*: reflow comments to 80 characters
This reformats the entire Metropolis codebase to have comments no longer
than 80 characters, implementing CR/66.
This has been done half manually, as we don't have a good integration
between commentwrap/Bazel, but that can be implemented if we decide to
go for this tool/limit.
Change-Id: If1fff0b093ef806f5dc00551c11506e8290379d0
diff --git a/metropolis/pkg/supervisor/supervisor_processor.go b/metropolis/pkg/supervisor/supervisor_processor.go
index 965a667..5fa759e 100644
--- a/metropolis/pkg/supervisor/supervisor_processor.go
+++ b/metropolis/pkg/supervisor/supervisor_processor.go
@@ -24,11 +24,13 @@
"time"
)
-// The processor maintains runnable goroutines - ie., when requested will start one, and then once it exists it will
-// record the result and act accordingly. It is also responsible for detecting and acting upon supervision subtrees that
-// need to be restarted after death (via a 'GC' process)
+// The processor maintains runnable goroutines - ie., when requested will start
+// one, and then once it exists it will record the result and act accordingly.
+// It is also responsible for detecting and acting upon supervision subtrees
+// that need to be restarted after death (via a 'GC' process)
-// processorRequest is a request for the processor. Only one of the fields can be set.
+// processorRequest is a request for the processor. Only one of the fields can
+// be set.
type processorRequest struct {
schedule *processorRequestSchedule
died *processorRequestDied
@@ -40,7 +42,8 @@
dn string
}
-// processorRequestDied is a signal from a runnable goroutine that the runnable has died.
+// processorRequestDied is a signal from a runnable goroutine that the runnable
+// has died.
type processorRequestDied struct {
dn string
err error
@@ -57,8 +60,10 @@
// Waiters waiting for the GC to be settled.
var waiters []chan struct{}
- // The GC will run every millisecond if needed. Any time the processor requests a change in the supervision tree
- // (ie a death or a new runnable) it will mark the state as dirty and run the GC on the next millisecond cycle.
+ // The GC will run every millisecond if needed. Any time the processor
+ // requests a change in the supervision tree (ie a death or a new runnable)
+ // it will mark the state as dirty and run the GC on the next millisecond
+ // cycle.
gc := time.NewTicker(1 * time.Millisecond)
defer gc.Stop()
clean := true
@@ -85,7 +90,8 @@
clean = true
cleanCycles += 1
- // This threshold is somewhat arbitrary. It's a balance between test speed and test reliability.

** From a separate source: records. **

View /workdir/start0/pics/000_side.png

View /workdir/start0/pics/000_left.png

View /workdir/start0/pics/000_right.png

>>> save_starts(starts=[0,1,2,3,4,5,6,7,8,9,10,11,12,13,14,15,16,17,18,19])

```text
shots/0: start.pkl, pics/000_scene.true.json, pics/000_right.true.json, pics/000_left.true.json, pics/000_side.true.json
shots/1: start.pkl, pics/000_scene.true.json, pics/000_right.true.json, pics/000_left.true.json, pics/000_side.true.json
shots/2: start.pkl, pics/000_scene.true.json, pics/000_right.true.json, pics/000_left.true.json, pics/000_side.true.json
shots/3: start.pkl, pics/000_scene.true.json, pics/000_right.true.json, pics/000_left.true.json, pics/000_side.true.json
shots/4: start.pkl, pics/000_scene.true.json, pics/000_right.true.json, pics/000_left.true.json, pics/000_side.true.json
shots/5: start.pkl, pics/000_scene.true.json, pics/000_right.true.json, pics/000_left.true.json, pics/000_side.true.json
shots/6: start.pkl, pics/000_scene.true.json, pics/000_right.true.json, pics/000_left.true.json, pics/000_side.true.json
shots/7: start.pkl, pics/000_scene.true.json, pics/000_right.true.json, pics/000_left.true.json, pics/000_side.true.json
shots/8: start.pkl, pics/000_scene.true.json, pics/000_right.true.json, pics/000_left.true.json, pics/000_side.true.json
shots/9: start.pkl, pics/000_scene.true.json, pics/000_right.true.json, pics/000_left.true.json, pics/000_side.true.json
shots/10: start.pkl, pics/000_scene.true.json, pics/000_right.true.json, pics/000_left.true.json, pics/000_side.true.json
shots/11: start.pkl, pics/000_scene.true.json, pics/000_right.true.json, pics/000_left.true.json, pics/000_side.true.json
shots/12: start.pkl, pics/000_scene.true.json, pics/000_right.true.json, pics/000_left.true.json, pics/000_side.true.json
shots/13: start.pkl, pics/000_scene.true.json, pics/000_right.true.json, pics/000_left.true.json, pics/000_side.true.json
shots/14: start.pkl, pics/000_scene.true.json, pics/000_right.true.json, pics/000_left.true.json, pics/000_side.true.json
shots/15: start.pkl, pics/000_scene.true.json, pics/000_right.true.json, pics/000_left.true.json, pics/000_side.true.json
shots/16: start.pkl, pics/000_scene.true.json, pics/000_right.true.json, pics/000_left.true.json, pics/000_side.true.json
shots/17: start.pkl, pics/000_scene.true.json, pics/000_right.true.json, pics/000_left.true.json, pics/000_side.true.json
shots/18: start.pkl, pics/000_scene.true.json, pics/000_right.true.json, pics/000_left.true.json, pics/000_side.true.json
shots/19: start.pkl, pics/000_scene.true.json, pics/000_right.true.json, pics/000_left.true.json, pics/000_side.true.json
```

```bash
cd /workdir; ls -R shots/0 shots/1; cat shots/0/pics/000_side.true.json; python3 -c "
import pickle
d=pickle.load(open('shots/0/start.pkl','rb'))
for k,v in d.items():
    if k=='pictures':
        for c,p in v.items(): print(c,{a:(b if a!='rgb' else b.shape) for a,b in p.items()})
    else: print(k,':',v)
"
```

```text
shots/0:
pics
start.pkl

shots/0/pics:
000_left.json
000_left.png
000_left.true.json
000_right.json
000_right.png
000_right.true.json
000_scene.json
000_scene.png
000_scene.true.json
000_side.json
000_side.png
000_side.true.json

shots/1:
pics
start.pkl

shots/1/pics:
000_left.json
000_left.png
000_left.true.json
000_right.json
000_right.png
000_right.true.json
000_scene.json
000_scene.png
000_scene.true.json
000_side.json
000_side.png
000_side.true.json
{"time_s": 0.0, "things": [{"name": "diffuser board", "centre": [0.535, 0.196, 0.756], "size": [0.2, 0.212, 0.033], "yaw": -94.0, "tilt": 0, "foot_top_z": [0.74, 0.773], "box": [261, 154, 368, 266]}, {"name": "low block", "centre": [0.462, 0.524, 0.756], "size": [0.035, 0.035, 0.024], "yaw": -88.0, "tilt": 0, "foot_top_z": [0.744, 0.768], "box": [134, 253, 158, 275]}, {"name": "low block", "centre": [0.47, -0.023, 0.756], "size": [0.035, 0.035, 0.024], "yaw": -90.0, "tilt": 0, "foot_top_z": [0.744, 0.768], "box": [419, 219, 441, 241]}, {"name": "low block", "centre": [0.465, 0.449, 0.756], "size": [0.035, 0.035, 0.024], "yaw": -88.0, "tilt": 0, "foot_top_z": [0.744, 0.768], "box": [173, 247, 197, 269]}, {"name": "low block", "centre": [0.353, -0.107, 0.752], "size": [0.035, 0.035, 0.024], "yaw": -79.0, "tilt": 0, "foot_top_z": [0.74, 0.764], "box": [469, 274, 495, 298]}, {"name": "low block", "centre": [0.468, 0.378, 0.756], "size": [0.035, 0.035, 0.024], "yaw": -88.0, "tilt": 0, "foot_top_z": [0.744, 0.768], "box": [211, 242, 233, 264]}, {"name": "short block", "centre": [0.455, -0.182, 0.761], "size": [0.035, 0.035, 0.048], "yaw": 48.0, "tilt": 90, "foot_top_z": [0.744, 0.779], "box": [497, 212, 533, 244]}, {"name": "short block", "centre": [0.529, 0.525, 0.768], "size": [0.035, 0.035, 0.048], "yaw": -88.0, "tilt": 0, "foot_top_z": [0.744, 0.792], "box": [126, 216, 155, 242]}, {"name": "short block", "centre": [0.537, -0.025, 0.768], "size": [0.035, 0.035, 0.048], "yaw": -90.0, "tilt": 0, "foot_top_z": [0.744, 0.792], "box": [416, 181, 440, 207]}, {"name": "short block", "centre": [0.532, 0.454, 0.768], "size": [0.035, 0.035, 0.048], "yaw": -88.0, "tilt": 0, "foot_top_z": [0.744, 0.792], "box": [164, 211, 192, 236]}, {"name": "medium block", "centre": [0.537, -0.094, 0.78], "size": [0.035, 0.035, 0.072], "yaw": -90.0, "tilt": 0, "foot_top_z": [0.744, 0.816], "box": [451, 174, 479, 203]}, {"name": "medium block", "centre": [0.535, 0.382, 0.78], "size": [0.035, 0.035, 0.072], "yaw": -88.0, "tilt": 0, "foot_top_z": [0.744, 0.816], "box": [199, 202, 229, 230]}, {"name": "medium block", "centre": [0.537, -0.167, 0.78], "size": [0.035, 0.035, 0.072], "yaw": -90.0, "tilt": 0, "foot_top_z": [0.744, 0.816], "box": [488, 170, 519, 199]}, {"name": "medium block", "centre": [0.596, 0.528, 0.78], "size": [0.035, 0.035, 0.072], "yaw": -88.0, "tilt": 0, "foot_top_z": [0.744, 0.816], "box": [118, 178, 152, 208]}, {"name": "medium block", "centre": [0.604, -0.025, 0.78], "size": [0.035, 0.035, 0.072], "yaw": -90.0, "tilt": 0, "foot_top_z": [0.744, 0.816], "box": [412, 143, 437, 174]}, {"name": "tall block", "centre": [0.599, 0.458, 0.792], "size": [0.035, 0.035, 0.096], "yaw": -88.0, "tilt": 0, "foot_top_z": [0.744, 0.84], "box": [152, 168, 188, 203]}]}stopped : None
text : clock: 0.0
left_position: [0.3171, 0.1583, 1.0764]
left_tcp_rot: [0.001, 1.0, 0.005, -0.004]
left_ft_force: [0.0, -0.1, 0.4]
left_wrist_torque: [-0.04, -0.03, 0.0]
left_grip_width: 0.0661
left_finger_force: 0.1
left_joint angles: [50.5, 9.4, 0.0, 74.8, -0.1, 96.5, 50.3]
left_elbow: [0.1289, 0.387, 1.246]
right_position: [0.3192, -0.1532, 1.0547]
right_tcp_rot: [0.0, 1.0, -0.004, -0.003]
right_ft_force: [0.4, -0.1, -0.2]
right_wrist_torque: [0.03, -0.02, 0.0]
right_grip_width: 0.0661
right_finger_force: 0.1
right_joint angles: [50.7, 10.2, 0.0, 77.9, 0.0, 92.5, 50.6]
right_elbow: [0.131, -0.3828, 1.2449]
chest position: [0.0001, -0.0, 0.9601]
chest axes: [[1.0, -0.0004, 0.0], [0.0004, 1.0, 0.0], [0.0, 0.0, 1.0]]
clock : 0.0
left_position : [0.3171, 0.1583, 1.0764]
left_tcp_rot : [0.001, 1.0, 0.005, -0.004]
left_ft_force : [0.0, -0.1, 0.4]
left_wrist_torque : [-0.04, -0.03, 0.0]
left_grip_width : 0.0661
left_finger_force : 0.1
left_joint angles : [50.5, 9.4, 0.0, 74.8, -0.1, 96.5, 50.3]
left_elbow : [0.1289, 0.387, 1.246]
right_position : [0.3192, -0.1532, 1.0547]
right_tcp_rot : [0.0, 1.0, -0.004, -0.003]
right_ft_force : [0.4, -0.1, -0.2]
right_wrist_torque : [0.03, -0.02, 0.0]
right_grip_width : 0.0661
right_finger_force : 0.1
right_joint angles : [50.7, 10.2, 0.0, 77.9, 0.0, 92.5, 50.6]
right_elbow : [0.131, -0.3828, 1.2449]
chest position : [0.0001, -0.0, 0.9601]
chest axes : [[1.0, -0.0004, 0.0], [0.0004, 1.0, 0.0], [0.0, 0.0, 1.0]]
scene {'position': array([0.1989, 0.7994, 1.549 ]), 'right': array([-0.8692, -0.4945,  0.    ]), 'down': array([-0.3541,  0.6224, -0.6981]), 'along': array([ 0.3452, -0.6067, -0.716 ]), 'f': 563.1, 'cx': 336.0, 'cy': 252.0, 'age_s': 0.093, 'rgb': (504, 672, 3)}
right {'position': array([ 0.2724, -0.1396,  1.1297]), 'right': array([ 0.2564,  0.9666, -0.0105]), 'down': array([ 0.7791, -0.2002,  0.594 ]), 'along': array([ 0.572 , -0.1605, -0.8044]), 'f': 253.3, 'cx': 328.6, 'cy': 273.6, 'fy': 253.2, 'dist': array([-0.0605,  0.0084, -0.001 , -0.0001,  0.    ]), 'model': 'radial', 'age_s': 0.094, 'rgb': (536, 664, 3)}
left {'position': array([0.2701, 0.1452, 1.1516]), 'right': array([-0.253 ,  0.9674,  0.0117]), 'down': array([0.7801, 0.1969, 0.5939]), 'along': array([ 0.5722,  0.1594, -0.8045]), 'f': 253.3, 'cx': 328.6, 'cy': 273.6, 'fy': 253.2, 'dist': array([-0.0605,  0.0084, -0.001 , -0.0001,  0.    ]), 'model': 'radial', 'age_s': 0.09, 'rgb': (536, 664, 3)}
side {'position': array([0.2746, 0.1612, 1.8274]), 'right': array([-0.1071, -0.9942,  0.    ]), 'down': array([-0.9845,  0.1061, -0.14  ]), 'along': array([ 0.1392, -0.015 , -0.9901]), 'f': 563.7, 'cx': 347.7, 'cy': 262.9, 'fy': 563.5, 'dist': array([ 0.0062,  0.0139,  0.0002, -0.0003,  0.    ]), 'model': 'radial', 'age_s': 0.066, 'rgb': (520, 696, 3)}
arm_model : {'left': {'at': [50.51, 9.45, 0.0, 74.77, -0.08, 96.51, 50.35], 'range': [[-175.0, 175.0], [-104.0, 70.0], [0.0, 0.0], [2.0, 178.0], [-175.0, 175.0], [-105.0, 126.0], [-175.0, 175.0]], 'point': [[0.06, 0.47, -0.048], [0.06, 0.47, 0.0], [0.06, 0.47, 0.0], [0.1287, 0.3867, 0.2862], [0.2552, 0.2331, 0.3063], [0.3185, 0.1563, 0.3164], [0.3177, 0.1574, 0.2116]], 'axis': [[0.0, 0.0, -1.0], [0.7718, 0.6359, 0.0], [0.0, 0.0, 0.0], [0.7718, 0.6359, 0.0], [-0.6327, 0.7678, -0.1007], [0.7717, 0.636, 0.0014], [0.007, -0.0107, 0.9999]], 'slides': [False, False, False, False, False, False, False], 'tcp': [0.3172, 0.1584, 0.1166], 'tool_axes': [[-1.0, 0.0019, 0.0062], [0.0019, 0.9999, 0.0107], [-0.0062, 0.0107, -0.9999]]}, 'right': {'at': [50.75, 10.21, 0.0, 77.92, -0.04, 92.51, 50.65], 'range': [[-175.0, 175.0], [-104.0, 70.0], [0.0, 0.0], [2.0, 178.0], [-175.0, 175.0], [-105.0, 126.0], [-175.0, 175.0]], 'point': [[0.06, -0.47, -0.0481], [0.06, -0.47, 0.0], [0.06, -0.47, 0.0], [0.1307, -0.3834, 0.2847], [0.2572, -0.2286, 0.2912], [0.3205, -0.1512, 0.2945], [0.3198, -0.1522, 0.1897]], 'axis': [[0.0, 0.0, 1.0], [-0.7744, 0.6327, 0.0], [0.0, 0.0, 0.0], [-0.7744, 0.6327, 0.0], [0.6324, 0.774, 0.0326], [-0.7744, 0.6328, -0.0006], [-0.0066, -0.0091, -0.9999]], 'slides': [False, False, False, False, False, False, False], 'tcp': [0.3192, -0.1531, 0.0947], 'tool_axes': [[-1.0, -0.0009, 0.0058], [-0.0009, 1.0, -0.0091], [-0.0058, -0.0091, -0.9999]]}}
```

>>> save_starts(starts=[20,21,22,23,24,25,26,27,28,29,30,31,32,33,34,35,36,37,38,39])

+ // This threshold is somewhat arbitrary. It's a balance between
+ // test speed and test reliability.
if cleanCycles > 50 {
for _, w := range waiters {
close(w)
@@ -109,8 +115,9 @@
}
}
-// processKill cancels all nodes in the supervision tree. This is only called right before exiting the processor, so
-// they do not get automatically restarted.
+// processKill cancels all nodes in the supervision tree. This is only called
+// right before exiting the processor, so they do not get automatically
+// restarted.
func (s *supervisor) processKill() {
s.mu.Lock()
defer s.mu.Unlock()
@@ -138,7 +145,8 @@
}
}
-// processSchedule starts a node's runnable in a goroutine and records its output once it's done.
+// processSchedule starts a node's runnable in a goroutine and records its
+// output once it's done.
func (s *supervisor) processSchedule(r *processorRequestSchedule) {
s.mu.Lock()
defer s.mu.Unlock()
@@ -169,8 +177,9 @@
}()
}
-// processDied records the result from a runnable goroutine, and updates its node state accordingly. If the result
-// is a death and not an expected exit, related nodes (ie. children and group siblings) are canceled accordingly.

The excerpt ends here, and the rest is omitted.